Partire prevenuti nel recensire il disco di Briga potrebbe essere facile. Dopotutto incarna il binomio rapper e Amici, che in tempi recenti ha dato vita a uno dei fenomeni più molesti del mercato discografico italiano. Eppure, messi da parte pregiudizi da liceali sul fatto che chi viene dalla televisione è per forza una merda, alla fine dell’ascolto di “Never Again” tocca essere molto più morbidi. Quello del secondo classificato ad Amici è infatti meglio di molti album hip hop in circolazione in Italia in questo momento. Anche se, va aggiunto, il momento in questione vede una media qualitativa molto bassa.

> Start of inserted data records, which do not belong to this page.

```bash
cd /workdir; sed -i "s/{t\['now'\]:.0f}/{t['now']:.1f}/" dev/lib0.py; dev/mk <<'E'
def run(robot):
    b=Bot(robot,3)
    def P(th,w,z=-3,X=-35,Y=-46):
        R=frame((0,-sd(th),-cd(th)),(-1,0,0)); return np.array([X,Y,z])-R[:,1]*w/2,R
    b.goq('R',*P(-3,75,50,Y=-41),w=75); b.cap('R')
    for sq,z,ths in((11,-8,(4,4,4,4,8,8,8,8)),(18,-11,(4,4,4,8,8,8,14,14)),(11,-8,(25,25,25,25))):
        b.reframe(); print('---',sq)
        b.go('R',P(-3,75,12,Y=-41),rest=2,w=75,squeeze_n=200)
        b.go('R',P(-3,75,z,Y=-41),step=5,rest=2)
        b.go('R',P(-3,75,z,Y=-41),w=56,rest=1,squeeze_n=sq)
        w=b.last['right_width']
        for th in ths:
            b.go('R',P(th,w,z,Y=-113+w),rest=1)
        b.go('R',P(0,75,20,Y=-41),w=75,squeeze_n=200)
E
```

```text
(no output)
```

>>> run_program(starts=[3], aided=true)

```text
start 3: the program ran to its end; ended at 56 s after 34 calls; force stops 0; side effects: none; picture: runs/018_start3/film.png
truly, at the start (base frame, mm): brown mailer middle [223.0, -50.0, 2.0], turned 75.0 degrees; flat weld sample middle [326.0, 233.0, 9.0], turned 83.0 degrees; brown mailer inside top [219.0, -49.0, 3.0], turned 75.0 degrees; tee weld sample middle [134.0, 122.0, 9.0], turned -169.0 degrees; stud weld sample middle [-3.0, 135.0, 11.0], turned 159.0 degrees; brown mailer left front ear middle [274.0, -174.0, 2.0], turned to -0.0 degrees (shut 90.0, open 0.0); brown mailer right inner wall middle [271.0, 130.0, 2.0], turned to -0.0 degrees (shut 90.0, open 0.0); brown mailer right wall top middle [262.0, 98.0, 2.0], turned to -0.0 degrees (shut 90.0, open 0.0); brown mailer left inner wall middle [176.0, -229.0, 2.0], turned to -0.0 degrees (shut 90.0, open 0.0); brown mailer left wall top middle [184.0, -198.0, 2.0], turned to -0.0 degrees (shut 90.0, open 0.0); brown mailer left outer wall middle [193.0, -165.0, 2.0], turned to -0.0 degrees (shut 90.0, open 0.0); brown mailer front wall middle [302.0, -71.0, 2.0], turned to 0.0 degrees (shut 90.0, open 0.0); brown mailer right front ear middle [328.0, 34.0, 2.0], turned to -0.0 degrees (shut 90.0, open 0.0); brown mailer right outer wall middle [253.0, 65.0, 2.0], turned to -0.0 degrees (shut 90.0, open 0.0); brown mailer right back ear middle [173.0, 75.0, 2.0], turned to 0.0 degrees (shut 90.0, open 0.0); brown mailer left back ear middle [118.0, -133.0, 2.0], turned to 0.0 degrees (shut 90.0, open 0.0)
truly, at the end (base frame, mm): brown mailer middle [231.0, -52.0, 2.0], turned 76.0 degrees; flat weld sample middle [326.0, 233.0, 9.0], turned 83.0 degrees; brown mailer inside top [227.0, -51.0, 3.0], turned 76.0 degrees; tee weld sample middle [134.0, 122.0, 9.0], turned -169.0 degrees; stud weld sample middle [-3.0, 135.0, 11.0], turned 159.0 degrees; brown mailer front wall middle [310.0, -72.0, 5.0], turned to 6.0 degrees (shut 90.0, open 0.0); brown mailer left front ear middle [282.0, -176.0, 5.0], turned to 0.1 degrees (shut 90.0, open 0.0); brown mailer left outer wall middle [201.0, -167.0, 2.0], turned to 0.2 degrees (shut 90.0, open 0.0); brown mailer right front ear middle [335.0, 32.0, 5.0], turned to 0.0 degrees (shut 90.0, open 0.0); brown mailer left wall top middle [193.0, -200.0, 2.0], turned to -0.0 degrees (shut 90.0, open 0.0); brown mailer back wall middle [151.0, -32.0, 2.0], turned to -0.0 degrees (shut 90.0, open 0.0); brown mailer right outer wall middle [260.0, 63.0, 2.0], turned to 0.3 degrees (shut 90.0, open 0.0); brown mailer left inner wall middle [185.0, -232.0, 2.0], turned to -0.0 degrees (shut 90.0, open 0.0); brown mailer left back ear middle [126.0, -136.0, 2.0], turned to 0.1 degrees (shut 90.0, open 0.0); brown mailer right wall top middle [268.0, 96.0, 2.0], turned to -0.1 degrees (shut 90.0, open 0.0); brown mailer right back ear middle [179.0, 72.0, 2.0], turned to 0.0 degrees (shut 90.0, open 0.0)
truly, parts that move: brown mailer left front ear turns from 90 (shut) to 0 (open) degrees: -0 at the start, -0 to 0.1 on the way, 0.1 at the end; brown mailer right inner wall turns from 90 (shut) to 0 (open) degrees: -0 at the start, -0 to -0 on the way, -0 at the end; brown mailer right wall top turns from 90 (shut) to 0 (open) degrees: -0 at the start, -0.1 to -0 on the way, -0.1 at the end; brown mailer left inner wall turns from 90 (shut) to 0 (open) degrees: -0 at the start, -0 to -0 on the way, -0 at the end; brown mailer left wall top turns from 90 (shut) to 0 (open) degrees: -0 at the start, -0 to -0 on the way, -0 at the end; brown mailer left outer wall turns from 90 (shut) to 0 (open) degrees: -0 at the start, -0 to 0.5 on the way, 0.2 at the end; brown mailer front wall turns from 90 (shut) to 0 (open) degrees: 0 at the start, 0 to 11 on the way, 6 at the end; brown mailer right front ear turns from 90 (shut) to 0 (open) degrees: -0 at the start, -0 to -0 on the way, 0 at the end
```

Nelle tracce di “Never Again” Briga riesce infatti a trovare un suo stile definito, un rap melanconico che tende alla melodia, che sviluppa in maniera decorosa dall’inizio alla fine. Uno stile costruito su pianoforti struggenti e chitarrine furbette, che trova in un brano come “Non più una bugia” il suo modello ideale.
Ma non bisogna nemmeno scomporsi: nel complesso, infatti, Briga pecca di prevedibilità, tanto che la struttura della maggior parte dei brani risulta intuibile già dalle prime note, senza contare che il flow di Matteo, quando non rasenta il parlato, risulta comunque piuttosto macchinoso. E in “Giunto alla linea – Indietro”, in cui ha l’occasione di giocarsi un super ospite come Tiziano Ferro, finisce per esserne inesorabilmente eclissato, riducendosi a una sorta di sottofondo.
A essere più convincenti sono quasi i brani dove Briga si fa più cantautore, come “Dicembre Roma”, che tutto sommato potrebbero indicare un’interessante direzione per il futuro. Tirando le somme, un disco non molto innovativo, ma che non fa del male alla musica.